Monday, September 3

Real Rest

Getting real rest

Every seventh day, we need rest. This is wisdom. The ancient faithful took hold of this direction and applied it to their lives. It helped them thrive.

In general, I think this is a good plan. Pushing the limits of our bodies must be periodically followed by periods of rest. We cannot always be working. Nor can the land always be worked. It needs extended rest. The principle is that extended rest applies to people and to the land. This will allow God’s shalom to reign.

It is clear we all need rest on a regular basis and we need extended rest on a less frequent basis. The land and animals under our care also need rest.

We live in times of constant blurred lines between work and home, play and work, recreation and rest.

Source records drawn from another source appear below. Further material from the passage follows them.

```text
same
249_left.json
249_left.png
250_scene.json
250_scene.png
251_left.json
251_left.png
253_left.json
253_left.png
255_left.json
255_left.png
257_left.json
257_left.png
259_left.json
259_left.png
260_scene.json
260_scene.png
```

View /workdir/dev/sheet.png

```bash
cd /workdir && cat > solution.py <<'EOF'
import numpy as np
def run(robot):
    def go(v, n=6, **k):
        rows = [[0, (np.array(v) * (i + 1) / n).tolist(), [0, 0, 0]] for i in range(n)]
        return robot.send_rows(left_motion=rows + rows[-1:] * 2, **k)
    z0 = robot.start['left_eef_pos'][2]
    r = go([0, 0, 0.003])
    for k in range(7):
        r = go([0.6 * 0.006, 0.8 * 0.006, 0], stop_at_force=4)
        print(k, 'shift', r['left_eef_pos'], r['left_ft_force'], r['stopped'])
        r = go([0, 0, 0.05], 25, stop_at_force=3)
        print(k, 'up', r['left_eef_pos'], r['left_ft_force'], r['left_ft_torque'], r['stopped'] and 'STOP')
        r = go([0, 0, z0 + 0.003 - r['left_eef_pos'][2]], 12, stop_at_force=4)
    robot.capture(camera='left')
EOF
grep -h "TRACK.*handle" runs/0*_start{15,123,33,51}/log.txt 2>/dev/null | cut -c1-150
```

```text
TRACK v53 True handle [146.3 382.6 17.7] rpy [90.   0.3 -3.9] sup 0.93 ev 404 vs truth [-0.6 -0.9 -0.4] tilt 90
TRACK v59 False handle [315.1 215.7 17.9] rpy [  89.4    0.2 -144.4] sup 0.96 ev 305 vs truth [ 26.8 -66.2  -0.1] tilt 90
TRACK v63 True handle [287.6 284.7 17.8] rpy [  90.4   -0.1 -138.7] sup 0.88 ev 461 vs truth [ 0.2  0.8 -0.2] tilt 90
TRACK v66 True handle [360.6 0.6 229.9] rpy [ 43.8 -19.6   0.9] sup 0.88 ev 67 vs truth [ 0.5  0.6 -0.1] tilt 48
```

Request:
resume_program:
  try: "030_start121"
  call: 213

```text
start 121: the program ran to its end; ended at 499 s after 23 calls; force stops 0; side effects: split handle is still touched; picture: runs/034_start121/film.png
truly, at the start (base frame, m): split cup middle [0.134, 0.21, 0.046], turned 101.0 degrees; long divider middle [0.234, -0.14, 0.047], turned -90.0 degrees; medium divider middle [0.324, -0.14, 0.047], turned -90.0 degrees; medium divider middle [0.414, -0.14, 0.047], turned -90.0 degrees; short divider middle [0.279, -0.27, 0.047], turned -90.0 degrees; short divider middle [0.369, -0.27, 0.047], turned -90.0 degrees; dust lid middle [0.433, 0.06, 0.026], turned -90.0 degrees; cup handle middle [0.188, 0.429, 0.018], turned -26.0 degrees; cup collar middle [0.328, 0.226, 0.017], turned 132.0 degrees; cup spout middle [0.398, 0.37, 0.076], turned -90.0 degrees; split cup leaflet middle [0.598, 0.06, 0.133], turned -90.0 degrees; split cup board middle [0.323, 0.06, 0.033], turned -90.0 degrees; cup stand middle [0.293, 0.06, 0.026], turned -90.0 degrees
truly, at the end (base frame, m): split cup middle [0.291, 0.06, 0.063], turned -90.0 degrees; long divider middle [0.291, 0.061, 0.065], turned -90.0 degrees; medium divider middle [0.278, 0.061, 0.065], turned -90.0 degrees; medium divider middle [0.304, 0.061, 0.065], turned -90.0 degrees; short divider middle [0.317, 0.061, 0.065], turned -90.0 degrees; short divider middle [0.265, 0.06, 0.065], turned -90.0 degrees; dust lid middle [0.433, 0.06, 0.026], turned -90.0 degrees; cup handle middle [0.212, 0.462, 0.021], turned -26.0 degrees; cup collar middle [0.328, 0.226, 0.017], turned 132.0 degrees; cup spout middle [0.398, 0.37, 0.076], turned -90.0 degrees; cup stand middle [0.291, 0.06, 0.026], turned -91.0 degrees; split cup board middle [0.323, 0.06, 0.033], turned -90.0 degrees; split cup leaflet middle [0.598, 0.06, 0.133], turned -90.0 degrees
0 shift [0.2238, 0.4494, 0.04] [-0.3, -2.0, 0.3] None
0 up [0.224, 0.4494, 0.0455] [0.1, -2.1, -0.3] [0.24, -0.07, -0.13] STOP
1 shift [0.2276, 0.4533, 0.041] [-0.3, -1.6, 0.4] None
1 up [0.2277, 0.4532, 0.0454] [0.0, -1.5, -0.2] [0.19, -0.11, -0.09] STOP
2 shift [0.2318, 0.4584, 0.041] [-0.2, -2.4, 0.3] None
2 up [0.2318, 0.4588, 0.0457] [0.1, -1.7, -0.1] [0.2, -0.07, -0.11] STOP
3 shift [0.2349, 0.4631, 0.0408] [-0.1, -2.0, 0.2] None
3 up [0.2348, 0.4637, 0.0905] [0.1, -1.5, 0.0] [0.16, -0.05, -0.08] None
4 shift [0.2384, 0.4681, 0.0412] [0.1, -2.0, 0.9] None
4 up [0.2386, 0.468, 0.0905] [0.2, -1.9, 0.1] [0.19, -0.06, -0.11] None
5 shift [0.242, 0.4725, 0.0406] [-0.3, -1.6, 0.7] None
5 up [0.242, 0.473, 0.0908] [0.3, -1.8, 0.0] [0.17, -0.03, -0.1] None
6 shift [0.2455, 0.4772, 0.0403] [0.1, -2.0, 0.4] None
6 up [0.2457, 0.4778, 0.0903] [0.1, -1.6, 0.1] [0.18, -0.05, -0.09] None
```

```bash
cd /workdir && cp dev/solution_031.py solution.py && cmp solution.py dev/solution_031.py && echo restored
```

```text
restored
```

We don’t always see the difference in these concepts. That doesn’t mean the words are meaningless, but simply a challenge. We need to rest. These words of rest may be the most difficult of all biblical words for us and our 24/7 culture to hear. We people love work, we love entertainment, we love to produce.

This morning’s Business section carried a comment about work life: “We are all on call all the time.” I know how I feel when I turn off my cell phone and computer: deprived and detached. Danger signs are apparent in the working world. This is not so good.

What would it take to be a wise person of regular periods of rest and regular periods of extended rest? What will happen if we are always working? Will that life of work bring God’s shalom? I think not.

Work is good and is part of creation, but it can function only with times of rest.

--Fred


Leviticus 25:1-7

1The LORD spoke to Moses on Mount Sinai, saying: 2Speak to the people of Israel and say to them: When you enter the land that I am giving you, the land shall observe a sabbath for the LORD. 3Six years you shall sow your field, and six years you shall prune your vineyard, and gather in their yield; 4but in the seventh year there shall be a sabbath of complete rest for the land, a sabbath for the LORD: you shall not sow your field or prune your vineyard. 5You shall not reap the aftergrowth of your harvest or gather the grapes of your unpruned vine: it shall be a year of complete rest for the land. 6You may eat what the land yields during its sabbath—you, your male and female slaves, your hired and your bound laborers who live with you; 7for your livestock also, and for the wild animals in your land all its yield shall be for food.